A década de 1960 presenciou o que pode ser considerada uma nova revolução no ensino superior, que teve início na Europa e que decorre de um enorme aumento da demanda por esse nível de ensino. O mesmo aconteceu no Brasil.

Democratização do acesso

O crescimento exponencial da demanda por formação em nível superior é uma característica do mundo atual e se manifestou em função da democratização do acesso, que provocou grandes manifestações estudantis em 1968. De um pequeno conjunto de instituições voltadas para a formação de uma elite igualmente pequena, o sistema de ensino superior viu-se forçado a incluir parcelas cada vez maiores da população juvenil, exigindo fundos públicos crescentes e promovendo reformas profundas na organização do ensino.

Este crescimento decorreu de grandes transformações econômicas que ocorreram no período após a Segunda Guerra, envolvendo profundas modificações no mercado de trabalho, que necessitava de uma proporção cada vez maior de mão de obra com qualificação de nível superior, ao mesmo tempo em que marginalizava a população pouco instruída.

Essas mesmas transformações econômicas, por outro lado, aumentaram a importância das universidades como centros de pesquisas necessários para alimentar o desenvolvimento tecnológico e para a formação de pessoal mais altamente qualificado.

Estabeleceram-se, então, duas demandas complementares e em parte contraditórias – a ampliação do acesso ao ensino superior e o desenvolvimento da produção científica nas universidades. As universidades tradicionais não conseguiram atender a esta dupla demanda, especialmente a que se relacionava com o ensino. Tais demandas eram demasiado custosas para serem multiplicadas rapidamente. Além disso, estando voltadas para a formação de pesquisadores e de profissionais para um número limitado de profissões, não satisfaziam à diversidade de expectativas de uma massa de candidatos cada vez mais heterogênea. Isto promoveu, na Europa, uma diversificação nos sistemas de ensino superior com a criação de outros tipos de instituições além das universidades.

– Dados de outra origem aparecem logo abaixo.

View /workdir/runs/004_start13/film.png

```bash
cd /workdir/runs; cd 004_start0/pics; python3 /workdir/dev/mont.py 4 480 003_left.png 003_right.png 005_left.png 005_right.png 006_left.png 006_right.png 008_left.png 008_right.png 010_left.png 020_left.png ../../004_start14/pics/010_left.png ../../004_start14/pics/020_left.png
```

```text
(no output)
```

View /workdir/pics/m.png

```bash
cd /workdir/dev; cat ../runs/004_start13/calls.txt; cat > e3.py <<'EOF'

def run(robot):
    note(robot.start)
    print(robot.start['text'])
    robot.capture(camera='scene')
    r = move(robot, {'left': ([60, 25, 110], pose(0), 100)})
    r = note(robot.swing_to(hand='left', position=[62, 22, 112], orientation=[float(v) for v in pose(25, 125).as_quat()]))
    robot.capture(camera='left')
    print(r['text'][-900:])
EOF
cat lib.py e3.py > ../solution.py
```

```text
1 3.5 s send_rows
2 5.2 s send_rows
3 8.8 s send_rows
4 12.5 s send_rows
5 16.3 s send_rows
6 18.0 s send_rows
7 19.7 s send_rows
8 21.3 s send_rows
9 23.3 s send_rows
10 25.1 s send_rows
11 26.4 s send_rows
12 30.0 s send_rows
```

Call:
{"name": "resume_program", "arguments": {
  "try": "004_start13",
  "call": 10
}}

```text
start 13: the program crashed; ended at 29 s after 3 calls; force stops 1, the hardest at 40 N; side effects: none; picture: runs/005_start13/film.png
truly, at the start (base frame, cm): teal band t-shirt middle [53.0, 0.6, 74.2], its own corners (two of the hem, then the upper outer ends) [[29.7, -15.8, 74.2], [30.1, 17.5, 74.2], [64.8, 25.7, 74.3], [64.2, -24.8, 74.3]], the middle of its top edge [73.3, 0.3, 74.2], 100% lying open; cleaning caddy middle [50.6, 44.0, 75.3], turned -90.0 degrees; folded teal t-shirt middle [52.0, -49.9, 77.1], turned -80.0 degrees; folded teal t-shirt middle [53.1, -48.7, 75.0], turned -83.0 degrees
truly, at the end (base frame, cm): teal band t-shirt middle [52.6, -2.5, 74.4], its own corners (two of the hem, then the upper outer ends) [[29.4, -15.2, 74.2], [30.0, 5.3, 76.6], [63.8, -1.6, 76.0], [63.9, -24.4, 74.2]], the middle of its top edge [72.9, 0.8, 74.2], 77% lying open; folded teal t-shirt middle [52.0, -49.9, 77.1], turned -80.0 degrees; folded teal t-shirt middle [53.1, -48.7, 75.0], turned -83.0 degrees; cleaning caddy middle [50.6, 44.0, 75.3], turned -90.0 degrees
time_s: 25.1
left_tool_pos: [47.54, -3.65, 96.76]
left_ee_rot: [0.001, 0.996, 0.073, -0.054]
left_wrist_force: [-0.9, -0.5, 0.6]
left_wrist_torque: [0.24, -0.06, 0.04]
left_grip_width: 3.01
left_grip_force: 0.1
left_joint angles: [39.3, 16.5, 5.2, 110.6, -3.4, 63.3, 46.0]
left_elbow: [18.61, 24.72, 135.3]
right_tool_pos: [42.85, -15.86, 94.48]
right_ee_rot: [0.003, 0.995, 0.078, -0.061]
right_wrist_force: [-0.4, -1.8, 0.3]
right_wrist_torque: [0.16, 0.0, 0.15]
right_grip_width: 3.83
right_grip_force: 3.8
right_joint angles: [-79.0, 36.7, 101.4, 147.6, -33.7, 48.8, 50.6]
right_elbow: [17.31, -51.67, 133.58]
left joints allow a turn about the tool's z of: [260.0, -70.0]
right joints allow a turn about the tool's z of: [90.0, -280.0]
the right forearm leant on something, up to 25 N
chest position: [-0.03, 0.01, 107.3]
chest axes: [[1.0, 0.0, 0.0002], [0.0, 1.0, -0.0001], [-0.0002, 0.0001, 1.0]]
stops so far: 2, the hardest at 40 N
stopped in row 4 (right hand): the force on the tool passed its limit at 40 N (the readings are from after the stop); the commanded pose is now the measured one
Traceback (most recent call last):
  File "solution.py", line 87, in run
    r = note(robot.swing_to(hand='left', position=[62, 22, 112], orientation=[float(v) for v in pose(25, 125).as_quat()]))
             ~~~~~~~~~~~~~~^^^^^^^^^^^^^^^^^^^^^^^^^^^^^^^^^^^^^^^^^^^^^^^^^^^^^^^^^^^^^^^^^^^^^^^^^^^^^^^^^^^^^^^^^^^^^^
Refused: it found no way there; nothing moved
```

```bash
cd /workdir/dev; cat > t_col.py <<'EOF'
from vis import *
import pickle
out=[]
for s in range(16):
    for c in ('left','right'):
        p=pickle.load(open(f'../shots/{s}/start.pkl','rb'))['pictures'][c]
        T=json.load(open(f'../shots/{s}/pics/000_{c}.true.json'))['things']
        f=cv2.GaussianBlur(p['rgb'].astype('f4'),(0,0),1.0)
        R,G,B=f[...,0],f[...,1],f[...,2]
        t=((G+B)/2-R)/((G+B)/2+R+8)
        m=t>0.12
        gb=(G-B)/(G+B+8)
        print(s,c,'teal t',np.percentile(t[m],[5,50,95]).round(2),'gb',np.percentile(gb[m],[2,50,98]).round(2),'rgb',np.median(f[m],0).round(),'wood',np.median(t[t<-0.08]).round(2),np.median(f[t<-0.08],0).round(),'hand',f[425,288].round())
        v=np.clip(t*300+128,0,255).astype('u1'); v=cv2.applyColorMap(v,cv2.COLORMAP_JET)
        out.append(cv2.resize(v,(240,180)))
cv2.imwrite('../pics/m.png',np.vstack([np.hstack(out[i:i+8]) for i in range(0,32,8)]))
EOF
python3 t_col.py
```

No Brasil, a situação assumiu um viés particular, porque embora muitas universidades, criadas para desenvolver a pesquisa, não tivessem ainda se incorporado ao novo modelo, o conceito de universidade havia adquirido um enorme prestígio e todas as reivindicações por ensino, que partiam do explosivo movimento estudantil da década de 1960 (e até hoje), se concentraram na demanda por ampliação de vagas em universidades públicas gratuitas. A pesquisa é mencionada, como prova da superioridade das universidades sobre outros tipos de instituições de ensino, mas as dificuldades de sua implantação, sua verdadeira importância e seu custo não são considerados.

Universidades passaram a ser sinônimo de ensino superior mesmo, e que a maior parte dele fosse ministrado em instituições isoladas, a maioria das quais particulares. Os docentes universitários e os intelectuais em geral endossaram esta visão, que foi incorporada pela opinião pública, acreditando que, fora de universidades que associam ensino e pesquisa, não é possível oferecer ensino de qualidade.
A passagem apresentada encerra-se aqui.